Страница 160 из 168
— Как здоровье вашей жены? — спросила она.
— Замечательно, благодарю вас. Весной она бывает особенно сварлива, и это ее всегда очень молодит, такая вот странность! Надо бы ее выпороть, да все руки не доходят. А как ваше здоровье? Странное на вас сегодня платье.
— Служанка милостиво мне его одолжила. Вам не нравится?
— Не знаю, не уверен. Но, вроде бы, оно на вас… э… в общем, не коротковато ли? Да и в ширину не так.
— Это ничего, примелькается. Сегодня, кажется, дневная проповедь?
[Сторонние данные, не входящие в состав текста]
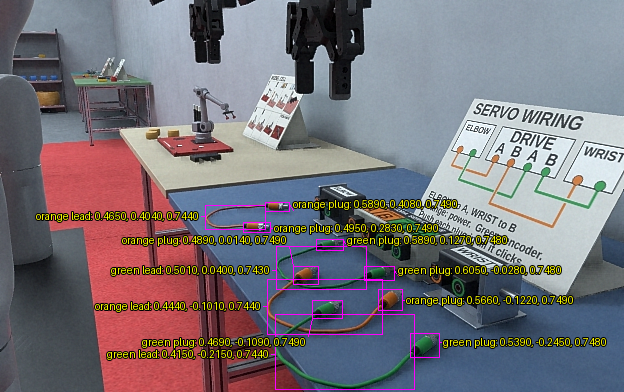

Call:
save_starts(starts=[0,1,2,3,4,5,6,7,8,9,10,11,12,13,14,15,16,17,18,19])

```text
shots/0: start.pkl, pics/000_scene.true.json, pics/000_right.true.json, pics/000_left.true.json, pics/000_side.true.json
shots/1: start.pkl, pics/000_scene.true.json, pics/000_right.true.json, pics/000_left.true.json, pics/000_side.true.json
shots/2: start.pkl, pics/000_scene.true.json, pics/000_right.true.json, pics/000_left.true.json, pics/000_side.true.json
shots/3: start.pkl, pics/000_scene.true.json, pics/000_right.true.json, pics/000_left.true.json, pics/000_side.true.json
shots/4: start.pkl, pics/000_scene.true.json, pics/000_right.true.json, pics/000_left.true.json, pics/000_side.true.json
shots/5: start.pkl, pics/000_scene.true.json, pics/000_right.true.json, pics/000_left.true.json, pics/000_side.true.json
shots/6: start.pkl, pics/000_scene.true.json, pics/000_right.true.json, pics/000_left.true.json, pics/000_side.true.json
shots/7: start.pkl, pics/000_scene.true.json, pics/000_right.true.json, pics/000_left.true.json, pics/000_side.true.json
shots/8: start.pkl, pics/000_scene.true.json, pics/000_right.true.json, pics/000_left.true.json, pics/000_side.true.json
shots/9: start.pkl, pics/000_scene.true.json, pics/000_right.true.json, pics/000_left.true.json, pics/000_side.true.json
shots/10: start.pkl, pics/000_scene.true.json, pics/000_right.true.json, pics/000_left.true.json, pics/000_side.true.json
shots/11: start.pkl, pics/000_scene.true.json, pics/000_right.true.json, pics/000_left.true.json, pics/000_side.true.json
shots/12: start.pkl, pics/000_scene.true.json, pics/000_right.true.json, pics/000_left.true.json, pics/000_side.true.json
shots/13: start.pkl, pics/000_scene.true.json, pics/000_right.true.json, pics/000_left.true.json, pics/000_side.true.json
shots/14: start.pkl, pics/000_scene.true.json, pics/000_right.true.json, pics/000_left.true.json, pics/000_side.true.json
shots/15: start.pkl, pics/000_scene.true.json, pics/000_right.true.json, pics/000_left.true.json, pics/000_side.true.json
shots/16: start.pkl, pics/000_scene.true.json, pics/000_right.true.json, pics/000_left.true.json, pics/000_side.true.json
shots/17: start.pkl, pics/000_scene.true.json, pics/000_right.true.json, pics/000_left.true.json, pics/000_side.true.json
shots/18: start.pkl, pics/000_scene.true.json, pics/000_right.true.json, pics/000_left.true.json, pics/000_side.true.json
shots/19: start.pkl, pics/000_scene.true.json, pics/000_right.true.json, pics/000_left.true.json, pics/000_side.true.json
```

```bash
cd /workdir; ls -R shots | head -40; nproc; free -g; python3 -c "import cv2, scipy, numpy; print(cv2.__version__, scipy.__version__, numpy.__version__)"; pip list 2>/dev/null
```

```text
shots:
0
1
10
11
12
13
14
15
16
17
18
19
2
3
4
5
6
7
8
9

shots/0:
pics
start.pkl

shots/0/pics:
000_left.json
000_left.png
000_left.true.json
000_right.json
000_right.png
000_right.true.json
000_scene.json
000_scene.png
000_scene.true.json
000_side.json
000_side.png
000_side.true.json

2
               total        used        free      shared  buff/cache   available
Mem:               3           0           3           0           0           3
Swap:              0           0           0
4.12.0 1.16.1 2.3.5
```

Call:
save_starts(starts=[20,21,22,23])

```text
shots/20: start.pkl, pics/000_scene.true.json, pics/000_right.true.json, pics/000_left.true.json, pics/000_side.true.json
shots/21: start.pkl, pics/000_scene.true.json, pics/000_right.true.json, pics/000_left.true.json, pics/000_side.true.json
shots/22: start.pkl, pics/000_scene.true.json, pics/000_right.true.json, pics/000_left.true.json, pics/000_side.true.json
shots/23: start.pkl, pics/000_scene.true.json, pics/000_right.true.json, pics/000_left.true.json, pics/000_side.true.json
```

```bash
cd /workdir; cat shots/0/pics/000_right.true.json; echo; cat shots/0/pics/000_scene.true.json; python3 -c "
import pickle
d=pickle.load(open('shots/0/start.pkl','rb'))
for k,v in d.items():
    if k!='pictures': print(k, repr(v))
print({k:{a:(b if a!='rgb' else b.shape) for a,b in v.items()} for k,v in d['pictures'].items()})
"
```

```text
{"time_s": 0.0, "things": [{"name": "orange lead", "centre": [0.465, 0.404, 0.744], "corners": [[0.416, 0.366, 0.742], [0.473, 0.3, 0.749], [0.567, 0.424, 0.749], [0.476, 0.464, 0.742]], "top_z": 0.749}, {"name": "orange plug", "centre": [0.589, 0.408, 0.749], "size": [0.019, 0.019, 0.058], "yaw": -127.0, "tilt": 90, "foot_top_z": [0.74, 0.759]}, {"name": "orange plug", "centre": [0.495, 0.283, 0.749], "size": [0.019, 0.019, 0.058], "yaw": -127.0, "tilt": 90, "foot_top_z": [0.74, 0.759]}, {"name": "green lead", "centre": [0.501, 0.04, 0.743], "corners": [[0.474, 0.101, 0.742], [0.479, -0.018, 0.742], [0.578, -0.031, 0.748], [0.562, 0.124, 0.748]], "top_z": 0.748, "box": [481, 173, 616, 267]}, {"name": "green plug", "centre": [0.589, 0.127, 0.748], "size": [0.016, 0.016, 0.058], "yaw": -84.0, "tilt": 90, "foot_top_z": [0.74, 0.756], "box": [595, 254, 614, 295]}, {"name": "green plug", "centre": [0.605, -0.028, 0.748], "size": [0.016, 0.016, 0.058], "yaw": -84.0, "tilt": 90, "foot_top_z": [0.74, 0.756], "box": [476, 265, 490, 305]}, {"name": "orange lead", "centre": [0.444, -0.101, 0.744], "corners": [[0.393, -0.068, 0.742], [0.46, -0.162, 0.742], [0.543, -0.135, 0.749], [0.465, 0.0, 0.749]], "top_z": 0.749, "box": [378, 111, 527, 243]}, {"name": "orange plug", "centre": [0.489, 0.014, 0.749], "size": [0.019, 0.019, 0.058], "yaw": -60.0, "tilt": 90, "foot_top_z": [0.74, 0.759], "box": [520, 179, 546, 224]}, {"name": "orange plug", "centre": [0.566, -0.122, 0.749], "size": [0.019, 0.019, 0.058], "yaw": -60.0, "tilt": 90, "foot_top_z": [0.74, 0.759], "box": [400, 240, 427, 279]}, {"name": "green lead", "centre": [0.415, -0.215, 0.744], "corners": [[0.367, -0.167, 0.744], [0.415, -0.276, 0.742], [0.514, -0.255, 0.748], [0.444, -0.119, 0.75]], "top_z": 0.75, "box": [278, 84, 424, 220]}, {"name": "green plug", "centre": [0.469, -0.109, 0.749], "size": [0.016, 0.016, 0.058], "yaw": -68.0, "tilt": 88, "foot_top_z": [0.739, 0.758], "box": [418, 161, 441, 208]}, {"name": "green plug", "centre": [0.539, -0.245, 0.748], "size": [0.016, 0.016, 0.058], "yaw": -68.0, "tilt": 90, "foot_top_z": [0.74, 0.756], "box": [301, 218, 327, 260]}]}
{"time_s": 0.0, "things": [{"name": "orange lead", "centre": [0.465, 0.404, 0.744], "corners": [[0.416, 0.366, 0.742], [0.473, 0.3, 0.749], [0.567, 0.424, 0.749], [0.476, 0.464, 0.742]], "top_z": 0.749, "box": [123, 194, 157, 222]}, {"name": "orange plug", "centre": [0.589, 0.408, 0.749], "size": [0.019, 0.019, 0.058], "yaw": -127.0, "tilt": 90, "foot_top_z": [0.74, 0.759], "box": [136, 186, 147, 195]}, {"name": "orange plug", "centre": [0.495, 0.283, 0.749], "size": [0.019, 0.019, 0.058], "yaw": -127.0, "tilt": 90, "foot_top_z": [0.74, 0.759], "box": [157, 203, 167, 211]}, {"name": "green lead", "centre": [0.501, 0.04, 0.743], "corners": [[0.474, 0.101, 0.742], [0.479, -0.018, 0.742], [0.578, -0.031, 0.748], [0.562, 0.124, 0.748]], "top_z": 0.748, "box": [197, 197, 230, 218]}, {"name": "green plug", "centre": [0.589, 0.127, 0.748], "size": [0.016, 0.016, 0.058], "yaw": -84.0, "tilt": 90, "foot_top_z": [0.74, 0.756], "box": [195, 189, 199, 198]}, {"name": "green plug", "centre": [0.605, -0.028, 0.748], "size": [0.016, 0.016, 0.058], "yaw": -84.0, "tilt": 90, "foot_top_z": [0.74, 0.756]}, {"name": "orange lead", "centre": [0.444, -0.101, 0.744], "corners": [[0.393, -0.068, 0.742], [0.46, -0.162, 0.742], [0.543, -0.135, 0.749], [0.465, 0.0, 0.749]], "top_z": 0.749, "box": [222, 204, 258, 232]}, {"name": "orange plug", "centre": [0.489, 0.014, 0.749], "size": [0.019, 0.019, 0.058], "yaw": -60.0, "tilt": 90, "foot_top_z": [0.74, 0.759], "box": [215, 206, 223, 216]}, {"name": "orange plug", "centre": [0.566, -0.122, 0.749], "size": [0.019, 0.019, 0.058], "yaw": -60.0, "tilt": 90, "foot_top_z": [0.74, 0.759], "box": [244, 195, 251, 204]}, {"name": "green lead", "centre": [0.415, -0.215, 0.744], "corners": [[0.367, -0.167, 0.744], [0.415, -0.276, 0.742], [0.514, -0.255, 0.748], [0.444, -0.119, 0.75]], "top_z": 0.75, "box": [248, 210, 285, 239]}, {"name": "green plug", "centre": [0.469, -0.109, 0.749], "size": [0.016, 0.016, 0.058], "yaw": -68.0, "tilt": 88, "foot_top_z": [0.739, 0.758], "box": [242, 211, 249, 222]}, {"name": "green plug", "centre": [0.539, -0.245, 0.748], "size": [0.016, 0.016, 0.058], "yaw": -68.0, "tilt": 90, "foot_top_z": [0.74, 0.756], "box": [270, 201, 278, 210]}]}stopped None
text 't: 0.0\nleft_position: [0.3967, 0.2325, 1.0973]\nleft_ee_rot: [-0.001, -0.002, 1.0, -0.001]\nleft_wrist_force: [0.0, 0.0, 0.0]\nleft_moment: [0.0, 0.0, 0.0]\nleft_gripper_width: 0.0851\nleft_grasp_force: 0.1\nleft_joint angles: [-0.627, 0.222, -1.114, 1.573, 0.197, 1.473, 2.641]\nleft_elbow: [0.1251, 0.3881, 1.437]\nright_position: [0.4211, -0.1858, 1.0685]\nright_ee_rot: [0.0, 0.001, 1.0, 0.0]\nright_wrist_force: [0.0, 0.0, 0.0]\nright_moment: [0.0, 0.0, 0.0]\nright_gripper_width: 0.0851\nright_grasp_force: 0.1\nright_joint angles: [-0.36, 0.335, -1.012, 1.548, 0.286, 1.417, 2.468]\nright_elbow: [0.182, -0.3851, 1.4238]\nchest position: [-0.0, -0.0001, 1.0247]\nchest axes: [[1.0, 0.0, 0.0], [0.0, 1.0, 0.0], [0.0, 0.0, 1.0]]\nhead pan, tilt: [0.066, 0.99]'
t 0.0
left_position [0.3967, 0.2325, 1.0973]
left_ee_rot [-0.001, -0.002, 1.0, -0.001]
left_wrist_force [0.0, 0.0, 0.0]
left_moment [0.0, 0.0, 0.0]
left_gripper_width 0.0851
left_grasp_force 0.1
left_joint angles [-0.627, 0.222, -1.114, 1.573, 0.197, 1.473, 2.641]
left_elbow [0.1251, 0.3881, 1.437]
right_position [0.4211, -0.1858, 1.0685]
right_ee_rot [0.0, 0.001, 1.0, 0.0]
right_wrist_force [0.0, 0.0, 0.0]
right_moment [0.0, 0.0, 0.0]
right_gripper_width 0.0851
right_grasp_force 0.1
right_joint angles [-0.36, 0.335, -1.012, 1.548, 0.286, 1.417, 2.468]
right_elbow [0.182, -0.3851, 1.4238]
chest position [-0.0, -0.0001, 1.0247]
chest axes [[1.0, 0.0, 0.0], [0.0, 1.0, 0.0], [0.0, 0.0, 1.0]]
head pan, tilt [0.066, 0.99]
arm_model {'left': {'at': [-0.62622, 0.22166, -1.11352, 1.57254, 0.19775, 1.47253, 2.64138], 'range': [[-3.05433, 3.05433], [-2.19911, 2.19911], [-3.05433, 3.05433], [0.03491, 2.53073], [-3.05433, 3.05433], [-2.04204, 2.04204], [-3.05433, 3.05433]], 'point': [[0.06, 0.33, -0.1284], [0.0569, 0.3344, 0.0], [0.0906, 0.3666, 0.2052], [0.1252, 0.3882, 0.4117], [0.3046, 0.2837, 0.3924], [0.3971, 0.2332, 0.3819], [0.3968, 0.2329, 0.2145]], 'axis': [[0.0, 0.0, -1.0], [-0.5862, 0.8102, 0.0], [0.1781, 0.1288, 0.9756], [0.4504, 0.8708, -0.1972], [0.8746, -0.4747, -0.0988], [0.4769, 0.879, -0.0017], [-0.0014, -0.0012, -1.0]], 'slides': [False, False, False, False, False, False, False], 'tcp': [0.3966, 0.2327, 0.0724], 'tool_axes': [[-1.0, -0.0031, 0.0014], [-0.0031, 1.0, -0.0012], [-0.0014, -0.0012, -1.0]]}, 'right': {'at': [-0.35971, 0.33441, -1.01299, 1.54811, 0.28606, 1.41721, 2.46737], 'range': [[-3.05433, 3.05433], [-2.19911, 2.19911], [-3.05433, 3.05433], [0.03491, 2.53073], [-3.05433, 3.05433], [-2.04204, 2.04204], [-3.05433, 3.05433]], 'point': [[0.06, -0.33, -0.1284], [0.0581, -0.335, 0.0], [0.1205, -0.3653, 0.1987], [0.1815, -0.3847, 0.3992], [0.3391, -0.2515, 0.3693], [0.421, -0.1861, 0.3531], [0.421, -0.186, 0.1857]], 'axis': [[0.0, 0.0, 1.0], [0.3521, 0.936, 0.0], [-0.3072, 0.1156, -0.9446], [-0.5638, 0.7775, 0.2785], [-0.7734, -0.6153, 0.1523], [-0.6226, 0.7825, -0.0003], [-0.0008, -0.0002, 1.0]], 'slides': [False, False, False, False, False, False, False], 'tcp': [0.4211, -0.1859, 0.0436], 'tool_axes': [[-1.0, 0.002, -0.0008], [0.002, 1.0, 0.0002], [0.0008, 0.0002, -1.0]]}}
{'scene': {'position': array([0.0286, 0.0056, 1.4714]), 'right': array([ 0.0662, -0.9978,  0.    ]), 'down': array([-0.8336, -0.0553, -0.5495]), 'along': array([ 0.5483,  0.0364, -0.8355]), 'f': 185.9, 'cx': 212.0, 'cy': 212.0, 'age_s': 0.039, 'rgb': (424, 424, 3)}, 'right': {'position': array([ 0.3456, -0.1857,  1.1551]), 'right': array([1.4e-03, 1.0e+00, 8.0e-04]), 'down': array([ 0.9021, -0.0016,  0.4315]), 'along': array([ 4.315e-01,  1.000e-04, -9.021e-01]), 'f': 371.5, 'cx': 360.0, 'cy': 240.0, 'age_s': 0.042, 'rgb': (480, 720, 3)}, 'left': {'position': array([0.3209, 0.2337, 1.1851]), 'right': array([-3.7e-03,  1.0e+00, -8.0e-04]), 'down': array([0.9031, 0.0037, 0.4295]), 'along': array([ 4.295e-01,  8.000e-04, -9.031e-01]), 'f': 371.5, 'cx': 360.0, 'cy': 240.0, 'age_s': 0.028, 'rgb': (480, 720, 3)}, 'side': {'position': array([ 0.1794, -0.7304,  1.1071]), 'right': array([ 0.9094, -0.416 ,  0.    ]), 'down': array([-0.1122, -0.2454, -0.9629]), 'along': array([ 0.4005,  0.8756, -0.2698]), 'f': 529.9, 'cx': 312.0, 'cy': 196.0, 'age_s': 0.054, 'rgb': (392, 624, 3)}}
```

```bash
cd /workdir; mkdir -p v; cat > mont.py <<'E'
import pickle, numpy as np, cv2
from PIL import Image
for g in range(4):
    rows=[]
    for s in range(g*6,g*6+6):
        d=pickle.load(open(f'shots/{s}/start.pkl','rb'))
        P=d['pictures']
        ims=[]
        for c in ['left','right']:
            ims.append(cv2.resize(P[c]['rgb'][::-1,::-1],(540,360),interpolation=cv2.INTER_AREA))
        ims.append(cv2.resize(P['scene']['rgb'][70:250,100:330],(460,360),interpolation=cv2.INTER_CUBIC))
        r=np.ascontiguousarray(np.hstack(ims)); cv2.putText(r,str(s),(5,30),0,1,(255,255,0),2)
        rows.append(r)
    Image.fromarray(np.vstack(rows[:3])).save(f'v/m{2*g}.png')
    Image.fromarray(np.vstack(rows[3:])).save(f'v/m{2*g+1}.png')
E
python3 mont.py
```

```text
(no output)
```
— Да, но читаю ее, к сожалению, не я.
— Решили взять выходной?
— Мне его решили дать. Я отправляюсь в путешествие.
— О! Далеко?
— На север.
— Надолго?
— Возможно навсегда, но не уверен.
— Вы шутите.
— Нисколько. Новый священник принял дела. Он сметлив. Еще будучи дьяком, он скупал именем Храма какие-то земли, а потом на них что-то строили, и весь доход теперь пойдет в храмову казну, так что Храм не будет больше зависеть от милости прихожан. Хорошо это или нет, я не знаю.
— По-моему, плохо. Храм не должен заниматься предпринимательством.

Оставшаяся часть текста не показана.